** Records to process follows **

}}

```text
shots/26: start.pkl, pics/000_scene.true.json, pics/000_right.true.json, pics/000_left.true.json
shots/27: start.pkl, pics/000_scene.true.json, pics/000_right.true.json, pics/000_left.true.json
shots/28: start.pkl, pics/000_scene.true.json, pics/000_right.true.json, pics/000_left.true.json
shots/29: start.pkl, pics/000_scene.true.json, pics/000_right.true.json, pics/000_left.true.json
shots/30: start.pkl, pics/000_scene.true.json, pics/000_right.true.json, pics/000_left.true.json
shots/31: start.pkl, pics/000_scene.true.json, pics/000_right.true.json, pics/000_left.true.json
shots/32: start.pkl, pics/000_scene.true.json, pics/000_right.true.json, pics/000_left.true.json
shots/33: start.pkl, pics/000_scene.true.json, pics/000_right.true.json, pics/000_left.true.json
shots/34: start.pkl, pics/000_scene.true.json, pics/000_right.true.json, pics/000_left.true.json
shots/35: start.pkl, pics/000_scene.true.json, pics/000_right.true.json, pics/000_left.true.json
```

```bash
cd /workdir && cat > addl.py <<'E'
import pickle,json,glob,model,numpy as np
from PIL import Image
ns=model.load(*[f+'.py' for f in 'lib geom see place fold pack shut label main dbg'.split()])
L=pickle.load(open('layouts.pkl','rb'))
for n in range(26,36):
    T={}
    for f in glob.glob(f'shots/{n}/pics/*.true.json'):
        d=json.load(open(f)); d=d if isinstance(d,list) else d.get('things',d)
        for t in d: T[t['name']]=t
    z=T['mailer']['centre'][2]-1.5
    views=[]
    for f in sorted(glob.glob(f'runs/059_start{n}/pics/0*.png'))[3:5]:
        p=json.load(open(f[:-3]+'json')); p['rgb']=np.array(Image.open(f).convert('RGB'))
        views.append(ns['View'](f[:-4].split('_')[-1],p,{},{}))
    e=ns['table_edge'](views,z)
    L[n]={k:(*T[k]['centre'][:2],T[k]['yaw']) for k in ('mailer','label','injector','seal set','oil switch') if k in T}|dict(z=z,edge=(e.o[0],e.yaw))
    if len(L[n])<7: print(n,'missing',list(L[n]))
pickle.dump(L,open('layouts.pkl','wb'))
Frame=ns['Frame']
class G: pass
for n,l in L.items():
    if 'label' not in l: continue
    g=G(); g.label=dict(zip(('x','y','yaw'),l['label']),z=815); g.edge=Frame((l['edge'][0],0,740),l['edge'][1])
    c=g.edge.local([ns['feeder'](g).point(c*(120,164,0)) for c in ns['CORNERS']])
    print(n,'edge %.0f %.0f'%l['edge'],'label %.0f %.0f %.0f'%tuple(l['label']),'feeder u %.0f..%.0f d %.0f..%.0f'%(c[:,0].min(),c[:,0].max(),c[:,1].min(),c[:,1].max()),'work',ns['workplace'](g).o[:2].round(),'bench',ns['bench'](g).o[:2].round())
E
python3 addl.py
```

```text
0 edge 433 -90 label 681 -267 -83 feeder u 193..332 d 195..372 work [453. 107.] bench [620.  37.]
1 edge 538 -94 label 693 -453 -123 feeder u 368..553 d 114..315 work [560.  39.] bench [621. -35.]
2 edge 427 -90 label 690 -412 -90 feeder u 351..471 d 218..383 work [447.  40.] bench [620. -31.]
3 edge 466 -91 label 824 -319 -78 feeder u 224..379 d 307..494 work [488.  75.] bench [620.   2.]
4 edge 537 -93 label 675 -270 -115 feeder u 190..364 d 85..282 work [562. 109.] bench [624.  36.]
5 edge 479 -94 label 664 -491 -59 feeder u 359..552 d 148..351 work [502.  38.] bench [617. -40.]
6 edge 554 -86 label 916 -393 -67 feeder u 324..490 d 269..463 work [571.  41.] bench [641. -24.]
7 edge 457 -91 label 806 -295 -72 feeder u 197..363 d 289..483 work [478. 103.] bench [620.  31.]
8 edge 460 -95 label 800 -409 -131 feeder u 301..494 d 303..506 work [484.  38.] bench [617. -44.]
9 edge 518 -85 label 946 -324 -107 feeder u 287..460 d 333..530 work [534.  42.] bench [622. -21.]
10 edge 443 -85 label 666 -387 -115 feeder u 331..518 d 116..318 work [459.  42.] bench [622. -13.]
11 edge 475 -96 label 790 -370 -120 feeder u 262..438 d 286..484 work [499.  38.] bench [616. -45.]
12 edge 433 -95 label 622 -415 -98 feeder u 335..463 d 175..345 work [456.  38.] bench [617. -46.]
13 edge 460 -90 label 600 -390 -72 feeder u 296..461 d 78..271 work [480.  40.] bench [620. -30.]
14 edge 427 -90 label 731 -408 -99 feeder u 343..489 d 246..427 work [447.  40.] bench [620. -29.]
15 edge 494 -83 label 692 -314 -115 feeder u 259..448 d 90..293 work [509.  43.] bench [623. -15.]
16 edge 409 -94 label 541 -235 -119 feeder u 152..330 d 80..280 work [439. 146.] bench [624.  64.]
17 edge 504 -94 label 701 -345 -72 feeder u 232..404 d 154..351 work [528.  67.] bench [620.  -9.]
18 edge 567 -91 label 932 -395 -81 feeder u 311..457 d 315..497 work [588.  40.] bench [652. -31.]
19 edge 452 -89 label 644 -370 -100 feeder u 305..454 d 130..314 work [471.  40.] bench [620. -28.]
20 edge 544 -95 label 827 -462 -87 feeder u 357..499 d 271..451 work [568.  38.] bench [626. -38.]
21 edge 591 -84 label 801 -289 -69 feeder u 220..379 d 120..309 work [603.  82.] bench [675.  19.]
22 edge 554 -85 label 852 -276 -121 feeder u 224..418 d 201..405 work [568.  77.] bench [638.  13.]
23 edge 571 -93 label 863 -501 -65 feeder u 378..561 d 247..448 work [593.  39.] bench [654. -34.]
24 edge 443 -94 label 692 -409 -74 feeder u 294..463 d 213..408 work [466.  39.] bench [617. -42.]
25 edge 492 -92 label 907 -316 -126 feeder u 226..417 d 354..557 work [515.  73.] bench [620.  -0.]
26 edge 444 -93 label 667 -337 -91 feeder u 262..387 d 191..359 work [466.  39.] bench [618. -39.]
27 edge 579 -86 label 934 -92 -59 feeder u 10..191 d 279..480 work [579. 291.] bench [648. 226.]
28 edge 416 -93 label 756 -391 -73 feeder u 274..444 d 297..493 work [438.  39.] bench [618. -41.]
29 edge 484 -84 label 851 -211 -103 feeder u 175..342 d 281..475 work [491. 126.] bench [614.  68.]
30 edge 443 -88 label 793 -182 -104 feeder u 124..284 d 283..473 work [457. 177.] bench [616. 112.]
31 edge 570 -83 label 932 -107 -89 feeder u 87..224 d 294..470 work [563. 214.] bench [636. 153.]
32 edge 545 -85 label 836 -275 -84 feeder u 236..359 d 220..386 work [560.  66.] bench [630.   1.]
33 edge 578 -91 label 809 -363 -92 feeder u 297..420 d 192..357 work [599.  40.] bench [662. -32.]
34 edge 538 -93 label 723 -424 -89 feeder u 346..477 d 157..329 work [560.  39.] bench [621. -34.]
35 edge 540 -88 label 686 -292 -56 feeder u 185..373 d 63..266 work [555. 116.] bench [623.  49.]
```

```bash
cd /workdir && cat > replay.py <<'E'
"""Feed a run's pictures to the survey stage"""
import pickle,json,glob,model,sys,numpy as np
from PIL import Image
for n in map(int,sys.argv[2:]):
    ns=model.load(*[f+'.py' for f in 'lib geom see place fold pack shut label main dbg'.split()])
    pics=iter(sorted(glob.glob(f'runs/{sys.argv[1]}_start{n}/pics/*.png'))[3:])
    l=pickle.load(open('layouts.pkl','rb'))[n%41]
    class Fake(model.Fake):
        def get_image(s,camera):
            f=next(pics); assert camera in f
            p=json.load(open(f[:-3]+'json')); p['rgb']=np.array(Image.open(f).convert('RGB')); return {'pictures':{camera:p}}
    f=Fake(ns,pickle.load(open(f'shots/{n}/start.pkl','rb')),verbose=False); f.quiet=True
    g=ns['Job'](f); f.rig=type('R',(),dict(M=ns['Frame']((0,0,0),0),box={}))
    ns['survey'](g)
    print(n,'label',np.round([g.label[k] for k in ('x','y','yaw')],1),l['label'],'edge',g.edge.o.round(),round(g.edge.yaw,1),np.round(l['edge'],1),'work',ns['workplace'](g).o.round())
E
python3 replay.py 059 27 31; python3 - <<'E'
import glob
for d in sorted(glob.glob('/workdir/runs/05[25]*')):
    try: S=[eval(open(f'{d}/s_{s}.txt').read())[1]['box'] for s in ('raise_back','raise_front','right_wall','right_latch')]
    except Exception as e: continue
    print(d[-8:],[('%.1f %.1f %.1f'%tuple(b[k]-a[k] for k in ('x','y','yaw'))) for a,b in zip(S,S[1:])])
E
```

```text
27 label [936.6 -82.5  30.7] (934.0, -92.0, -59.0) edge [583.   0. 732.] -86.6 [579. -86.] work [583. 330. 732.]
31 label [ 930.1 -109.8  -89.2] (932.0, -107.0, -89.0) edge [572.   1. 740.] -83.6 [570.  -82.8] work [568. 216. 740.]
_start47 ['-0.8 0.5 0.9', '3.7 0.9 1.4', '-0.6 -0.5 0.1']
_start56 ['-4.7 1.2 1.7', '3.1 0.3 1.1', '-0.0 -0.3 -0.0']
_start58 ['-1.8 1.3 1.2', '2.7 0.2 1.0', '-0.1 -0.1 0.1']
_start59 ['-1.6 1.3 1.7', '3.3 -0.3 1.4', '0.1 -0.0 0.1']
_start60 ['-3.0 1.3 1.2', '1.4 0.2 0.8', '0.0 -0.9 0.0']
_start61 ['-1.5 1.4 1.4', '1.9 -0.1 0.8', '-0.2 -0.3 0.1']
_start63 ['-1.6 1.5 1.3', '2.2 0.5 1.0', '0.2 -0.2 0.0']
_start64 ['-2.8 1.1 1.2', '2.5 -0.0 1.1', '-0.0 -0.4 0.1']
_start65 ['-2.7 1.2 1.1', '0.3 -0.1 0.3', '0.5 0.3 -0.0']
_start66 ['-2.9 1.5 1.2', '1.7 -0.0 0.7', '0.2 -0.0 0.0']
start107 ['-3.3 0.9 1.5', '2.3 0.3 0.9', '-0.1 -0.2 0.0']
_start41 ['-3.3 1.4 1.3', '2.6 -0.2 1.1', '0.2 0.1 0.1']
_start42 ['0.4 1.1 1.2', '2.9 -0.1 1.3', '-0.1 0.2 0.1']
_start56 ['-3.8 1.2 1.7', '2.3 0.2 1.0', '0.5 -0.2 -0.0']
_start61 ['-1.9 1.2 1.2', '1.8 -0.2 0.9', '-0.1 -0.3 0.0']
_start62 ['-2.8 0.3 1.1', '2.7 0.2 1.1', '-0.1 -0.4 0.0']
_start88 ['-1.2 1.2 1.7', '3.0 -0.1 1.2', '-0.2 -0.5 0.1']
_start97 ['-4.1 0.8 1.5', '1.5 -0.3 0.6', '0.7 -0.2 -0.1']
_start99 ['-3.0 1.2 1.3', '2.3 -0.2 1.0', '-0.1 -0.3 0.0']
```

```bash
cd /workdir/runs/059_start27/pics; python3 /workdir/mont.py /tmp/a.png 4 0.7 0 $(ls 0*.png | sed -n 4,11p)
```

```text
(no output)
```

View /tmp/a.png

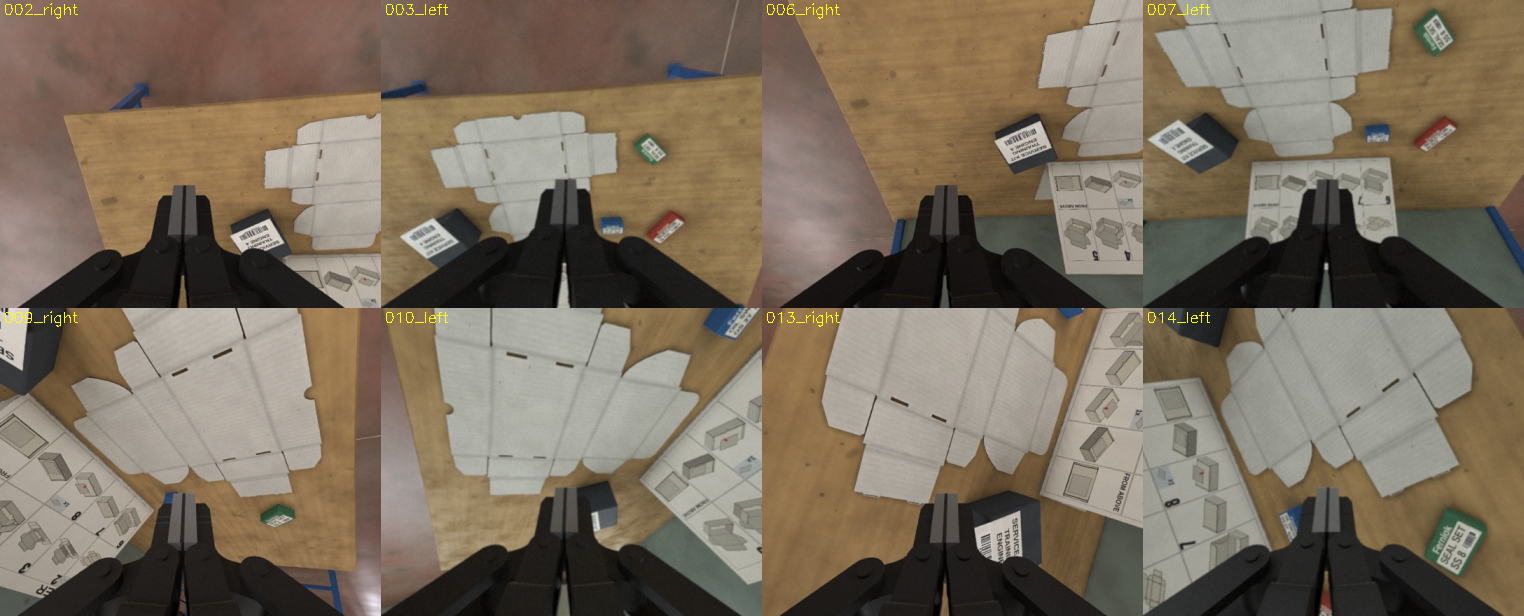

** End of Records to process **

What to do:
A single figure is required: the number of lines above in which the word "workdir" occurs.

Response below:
4